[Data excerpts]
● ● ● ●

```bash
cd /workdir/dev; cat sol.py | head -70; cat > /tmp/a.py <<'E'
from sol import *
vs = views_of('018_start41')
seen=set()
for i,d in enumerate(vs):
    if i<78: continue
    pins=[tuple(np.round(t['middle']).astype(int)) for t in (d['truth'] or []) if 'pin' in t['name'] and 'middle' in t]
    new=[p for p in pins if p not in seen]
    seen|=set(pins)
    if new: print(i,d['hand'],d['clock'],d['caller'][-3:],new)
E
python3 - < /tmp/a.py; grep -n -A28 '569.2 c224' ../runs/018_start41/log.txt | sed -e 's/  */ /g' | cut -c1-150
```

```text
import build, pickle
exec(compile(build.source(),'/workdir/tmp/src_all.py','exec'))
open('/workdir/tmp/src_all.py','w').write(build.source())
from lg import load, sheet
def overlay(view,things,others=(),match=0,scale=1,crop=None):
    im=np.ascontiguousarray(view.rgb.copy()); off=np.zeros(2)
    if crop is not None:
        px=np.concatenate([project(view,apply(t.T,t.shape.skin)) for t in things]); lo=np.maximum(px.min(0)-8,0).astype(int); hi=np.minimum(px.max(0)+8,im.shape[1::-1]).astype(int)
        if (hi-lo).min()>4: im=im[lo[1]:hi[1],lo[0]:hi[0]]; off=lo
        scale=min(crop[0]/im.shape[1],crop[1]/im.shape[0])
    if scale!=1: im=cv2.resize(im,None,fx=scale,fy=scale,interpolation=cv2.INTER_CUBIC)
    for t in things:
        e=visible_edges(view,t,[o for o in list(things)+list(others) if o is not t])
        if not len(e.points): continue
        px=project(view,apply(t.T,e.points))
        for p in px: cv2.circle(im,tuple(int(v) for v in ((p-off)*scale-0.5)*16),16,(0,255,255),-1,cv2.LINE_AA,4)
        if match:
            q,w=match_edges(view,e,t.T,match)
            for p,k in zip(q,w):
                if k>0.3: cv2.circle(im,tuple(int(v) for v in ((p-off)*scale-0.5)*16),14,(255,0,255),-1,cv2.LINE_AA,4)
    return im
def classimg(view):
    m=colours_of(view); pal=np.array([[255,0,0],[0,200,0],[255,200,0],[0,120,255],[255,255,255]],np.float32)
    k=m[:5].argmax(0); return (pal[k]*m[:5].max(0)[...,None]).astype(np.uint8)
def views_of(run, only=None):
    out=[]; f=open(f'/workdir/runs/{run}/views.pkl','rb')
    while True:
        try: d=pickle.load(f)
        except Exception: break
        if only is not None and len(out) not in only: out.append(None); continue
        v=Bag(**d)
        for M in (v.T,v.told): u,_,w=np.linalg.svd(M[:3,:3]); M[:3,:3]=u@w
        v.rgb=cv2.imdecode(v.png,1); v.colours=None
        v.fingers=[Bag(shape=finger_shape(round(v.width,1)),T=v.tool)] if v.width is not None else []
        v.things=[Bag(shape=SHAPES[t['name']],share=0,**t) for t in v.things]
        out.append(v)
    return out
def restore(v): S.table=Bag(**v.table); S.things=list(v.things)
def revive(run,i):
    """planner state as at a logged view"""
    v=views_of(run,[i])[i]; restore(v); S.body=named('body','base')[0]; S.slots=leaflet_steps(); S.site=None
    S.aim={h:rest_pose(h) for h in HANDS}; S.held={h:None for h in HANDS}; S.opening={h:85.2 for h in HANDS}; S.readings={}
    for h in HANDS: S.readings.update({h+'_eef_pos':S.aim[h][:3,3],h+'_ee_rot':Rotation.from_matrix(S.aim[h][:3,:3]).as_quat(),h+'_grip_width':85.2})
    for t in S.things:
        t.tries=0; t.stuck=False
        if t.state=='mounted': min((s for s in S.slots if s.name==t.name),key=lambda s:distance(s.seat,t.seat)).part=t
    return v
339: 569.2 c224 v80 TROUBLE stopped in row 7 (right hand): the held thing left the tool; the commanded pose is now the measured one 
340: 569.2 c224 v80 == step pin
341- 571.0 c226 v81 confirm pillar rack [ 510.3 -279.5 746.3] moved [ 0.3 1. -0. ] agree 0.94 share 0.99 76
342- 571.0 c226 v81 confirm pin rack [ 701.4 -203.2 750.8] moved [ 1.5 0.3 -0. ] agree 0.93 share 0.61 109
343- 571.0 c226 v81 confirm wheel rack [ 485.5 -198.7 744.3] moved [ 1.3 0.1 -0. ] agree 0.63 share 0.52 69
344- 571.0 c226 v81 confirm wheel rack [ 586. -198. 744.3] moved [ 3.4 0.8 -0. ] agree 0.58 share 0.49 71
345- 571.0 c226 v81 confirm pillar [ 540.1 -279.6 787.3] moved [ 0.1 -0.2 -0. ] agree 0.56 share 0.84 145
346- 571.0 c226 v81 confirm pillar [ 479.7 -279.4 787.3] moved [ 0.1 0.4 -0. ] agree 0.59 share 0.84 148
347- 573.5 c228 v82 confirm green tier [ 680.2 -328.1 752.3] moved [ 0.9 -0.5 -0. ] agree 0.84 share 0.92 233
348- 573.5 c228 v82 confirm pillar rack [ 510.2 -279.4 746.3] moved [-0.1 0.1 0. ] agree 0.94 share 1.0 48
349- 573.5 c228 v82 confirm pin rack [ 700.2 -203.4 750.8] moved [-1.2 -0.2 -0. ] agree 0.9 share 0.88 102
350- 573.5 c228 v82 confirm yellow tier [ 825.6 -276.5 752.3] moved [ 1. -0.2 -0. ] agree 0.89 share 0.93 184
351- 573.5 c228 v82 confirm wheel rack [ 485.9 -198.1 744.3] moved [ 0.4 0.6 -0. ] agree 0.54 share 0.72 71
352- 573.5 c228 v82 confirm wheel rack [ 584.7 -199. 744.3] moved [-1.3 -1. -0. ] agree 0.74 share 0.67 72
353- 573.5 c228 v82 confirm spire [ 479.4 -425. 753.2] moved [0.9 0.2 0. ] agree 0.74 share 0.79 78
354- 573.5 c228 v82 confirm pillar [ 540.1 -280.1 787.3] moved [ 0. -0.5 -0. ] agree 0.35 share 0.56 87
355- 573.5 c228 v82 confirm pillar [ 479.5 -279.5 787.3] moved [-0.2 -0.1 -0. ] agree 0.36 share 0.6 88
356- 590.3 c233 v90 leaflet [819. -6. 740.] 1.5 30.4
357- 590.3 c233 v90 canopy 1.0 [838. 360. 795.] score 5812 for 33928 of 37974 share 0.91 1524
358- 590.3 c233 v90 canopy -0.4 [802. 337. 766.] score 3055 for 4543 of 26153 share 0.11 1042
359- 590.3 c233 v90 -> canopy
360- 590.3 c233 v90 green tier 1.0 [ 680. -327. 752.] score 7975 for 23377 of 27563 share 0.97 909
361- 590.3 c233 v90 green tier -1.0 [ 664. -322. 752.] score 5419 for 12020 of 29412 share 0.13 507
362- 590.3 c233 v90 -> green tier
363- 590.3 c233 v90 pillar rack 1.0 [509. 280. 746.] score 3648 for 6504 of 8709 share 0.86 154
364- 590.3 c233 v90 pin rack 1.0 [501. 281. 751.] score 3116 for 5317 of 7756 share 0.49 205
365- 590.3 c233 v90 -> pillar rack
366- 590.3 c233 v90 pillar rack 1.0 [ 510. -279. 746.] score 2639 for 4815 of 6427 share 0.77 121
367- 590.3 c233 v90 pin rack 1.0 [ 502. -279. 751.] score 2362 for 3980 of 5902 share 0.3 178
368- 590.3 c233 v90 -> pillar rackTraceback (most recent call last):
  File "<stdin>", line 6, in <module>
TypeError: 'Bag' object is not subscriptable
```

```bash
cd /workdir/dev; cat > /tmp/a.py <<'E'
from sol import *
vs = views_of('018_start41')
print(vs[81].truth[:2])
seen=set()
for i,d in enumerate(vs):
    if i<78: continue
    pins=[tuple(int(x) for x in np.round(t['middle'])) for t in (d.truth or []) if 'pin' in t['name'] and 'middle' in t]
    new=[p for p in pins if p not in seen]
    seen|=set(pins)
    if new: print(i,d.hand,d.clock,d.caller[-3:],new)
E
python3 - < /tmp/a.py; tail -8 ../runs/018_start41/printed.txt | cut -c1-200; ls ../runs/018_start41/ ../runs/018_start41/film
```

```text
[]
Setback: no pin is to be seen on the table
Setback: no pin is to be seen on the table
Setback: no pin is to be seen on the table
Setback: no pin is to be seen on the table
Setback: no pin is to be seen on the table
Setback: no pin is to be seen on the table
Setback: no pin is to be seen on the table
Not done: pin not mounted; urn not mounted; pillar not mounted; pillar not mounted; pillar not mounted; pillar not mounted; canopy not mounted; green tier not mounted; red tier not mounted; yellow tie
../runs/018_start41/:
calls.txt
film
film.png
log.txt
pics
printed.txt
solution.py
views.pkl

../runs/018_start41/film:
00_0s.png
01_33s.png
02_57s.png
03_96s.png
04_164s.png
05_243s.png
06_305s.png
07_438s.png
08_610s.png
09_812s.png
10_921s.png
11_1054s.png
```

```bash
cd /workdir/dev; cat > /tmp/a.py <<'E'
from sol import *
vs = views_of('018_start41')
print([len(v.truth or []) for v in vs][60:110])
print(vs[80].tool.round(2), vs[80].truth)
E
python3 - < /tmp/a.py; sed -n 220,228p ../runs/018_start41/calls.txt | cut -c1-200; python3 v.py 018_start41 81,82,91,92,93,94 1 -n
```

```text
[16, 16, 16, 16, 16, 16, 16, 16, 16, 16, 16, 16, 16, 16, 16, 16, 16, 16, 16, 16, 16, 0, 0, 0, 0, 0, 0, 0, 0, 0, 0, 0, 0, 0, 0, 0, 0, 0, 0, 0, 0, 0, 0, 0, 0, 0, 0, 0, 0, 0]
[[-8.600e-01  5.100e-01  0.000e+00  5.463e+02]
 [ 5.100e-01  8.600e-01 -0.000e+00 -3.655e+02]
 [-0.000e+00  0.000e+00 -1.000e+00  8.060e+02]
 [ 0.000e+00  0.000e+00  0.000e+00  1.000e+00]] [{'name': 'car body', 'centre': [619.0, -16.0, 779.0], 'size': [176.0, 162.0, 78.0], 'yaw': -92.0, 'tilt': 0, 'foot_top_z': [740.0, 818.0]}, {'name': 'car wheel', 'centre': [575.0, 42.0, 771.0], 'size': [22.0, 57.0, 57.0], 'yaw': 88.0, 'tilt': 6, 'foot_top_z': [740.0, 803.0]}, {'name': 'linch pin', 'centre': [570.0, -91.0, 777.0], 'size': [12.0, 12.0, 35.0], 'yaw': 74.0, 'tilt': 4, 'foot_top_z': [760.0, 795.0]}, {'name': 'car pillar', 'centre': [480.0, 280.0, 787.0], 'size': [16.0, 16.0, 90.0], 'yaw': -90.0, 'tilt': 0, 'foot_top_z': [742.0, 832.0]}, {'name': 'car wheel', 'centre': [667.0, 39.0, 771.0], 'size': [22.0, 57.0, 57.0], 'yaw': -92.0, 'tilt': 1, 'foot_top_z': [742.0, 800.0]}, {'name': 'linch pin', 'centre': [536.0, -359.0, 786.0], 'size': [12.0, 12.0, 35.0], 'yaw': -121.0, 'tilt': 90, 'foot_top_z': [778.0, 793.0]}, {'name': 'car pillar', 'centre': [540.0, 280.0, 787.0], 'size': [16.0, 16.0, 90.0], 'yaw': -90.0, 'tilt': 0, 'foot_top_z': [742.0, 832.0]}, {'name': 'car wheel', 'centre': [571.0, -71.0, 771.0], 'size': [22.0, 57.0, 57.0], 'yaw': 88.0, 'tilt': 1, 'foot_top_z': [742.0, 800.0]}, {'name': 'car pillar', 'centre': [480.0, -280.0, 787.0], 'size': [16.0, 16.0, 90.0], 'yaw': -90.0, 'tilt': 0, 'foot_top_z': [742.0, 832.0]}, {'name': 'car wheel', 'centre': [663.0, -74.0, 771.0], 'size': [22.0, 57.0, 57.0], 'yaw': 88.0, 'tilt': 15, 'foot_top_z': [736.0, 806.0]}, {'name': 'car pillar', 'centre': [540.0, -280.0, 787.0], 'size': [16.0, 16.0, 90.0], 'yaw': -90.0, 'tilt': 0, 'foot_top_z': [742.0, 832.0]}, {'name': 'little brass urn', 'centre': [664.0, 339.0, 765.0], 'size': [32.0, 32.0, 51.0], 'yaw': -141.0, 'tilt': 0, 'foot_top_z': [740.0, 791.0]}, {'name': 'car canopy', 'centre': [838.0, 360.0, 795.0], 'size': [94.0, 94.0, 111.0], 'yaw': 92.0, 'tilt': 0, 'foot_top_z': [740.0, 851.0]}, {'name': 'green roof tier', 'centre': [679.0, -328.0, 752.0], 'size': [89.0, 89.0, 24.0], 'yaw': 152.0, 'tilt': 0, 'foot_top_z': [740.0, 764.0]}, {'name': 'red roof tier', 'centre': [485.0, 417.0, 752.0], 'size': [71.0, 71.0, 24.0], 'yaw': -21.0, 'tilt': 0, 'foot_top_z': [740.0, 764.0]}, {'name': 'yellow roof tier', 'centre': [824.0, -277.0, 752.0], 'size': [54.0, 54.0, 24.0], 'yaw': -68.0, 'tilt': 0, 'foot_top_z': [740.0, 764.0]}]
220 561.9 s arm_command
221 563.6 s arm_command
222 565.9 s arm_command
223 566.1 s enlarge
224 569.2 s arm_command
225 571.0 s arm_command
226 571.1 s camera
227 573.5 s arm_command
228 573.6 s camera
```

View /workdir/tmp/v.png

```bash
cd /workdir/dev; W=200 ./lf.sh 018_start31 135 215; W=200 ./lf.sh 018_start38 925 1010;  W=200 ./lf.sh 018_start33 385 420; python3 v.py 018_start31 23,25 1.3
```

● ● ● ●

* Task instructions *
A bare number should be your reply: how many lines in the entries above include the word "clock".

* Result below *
2